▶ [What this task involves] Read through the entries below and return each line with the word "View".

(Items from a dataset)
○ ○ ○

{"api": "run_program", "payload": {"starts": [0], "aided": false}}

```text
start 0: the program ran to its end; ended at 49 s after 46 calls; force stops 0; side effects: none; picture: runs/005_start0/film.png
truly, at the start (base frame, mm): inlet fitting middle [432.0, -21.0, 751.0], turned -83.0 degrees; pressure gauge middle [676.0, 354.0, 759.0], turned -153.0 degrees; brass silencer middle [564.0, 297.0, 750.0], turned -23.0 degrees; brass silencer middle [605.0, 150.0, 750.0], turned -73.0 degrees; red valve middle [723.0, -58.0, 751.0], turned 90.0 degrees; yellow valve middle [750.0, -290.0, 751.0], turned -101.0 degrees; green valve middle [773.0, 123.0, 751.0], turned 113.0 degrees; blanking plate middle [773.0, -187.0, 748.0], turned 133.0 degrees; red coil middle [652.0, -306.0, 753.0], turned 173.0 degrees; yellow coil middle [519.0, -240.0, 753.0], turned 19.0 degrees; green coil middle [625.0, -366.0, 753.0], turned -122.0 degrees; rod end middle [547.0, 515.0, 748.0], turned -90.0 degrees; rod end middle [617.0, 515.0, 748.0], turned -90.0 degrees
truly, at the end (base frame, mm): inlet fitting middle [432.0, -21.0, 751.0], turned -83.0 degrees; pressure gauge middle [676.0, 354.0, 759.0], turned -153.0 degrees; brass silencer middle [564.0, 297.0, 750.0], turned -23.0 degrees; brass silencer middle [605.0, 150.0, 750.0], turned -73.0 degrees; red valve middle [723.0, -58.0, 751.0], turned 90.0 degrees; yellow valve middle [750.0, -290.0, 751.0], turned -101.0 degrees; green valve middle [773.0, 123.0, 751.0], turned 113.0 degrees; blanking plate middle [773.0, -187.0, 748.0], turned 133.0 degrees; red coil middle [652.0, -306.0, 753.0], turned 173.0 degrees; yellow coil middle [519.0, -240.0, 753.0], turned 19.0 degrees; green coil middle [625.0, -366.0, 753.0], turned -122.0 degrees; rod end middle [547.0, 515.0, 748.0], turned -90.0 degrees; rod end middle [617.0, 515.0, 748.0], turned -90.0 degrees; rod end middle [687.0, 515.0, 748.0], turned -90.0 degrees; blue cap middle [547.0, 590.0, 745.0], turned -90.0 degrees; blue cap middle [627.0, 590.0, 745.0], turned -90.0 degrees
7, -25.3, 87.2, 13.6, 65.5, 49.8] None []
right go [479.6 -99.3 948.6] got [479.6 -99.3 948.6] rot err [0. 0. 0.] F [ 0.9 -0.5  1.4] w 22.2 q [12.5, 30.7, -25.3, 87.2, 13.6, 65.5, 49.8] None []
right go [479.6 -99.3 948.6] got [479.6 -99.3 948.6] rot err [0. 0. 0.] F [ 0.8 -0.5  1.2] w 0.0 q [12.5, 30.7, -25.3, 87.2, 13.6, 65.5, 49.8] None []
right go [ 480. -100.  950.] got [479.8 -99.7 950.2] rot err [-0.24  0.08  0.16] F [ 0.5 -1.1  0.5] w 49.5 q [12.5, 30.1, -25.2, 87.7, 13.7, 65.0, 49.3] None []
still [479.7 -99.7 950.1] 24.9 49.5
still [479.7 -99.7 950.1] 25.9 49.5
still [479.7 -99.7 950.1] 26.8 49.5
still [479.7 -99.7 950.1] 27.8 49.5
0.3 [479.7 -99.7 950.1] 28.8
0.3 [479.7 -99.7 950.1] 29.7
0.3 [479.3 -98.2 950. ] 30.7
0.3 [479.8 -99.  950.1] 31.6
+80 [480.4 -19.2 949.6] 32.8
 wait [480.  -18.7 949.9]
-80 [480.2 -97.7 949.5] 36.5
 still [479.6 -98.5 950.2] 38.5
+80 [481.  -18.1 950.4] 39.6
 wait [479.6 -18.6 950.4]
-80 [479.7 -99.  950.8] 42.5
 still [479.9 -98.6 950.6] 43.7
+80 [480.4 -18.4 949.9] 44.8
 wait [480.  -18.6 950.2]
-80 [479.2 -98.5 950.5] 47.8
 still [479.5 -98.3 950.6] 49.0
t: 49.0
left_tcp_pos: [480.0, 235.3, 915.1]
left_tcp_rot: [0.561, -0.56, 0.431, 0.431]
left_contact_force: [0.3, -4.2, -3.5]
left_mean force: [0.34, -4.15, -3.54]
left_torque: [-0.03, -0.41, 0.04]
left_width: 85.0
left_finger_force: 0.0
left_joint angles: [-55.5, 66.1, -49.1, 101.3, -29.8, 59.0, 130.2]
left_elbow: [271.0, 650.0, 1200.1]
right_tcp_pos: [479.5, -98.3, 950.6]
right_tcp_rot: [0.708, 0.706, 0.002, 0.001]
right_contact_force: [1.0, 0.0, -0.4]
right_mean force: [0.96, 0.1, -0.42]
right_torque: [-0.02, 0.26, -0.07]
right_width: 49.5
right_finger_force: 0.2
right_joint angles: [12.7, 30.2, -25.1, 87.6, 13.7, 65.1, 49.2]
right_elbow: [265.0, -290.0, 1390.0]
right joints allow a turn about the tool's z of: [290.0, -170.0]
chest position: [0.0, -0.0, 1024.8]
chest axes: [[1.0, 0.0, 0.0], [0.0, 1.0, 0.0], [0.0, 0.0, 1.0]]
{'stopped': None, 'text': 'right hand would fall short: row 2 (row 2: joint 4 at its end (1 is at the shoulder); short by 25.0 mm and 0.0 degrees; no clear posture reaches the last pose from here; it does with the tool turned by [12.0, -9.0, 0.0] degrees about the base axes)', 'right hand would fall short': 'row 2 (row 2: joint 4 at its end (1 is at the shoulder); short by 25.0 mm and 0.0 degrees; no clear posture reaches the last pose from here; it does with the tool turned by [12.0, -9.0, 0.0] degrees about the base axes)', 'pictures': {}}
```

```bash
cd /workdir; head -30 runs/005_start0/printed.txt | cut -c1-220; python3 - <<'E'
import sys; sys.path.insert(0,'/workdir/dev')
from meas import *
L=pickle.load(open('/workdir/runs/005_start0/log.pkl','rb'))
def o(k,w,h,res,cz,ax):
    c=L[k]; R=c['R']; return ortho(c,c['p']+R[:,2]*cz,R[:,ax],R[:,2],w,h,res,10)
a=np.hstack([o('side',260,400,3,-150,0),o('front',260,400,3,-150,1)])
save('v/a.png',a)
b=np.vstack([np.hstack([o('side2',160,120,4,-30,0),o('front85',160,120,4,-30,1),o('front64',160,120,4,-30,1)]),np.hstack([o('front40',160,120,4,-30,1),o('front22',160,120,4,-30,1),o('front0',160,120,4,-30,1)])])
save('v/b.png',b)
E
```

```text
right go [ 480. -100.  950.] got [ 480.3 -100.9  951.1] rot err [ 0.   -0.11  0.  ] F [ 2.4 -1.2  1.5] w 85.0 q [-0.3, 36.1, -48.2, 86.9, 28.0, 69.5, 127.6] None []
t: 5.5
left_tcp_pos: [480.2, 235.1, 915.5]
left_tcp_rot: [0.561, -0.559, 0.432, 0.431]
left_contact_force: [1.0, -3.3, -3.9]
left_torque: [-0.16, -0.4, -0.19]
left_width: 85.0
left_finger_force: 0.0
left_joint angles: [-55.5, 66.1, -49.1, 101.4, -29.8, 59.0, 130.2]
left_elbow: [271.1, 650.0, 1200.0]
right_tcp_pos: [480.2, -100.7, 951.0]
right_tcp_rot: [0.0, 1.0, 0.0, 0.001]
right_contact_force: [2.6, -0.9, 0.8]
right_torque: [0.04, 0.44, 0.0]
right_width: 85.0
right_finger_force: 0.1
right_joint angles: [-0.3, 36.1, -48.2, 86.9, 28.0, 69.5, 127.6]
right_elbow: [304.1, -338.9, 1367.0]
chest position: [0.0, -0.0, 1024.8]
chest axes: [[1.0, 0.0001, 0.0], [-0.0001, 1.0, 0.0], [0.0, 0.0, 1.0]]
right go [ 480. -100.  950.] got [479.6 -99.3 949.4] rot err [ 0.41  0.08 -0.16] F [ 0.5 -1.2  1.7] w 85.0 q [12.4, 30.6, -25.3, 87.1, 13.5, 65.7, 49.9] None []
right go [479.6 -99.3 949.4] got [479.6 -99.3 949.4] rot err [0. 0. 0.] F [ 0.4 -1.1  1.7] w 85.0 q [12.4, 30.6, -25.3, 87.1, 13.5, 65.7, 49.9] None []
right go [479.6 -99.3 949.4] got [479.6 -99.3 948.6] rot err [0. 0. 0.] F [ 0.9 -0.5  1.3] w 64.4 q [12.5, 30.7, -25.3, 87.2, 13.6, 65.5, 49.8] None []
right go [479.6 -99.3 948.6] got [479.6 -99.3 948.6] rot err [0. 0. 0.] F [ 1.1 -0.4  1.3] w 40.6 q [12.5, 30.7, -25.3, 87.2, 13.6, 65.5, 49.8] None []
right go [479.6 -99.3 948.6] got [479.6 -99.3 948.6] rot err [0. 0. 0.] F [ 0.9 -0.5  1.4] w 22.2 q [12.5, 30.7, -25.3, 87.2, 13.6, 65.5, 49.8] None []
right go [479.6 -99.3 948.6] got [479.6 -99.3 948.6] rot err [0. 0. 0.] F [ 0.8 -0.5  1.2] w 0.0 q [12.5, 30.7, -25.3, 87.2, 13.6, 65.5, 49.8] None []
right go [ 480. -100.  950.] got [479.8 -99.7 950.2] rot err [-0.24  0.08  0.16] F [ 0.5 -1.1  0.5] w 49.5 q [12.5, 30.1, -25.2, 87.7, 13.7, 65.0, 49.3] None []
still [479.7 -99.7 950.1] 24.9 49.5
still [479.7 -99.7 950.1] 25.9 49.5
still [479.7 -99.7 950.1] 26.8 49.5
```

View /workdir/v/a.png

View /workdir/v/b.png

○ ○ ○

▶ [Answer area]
View /workdir/v/a.png
View /workdir/v/b.png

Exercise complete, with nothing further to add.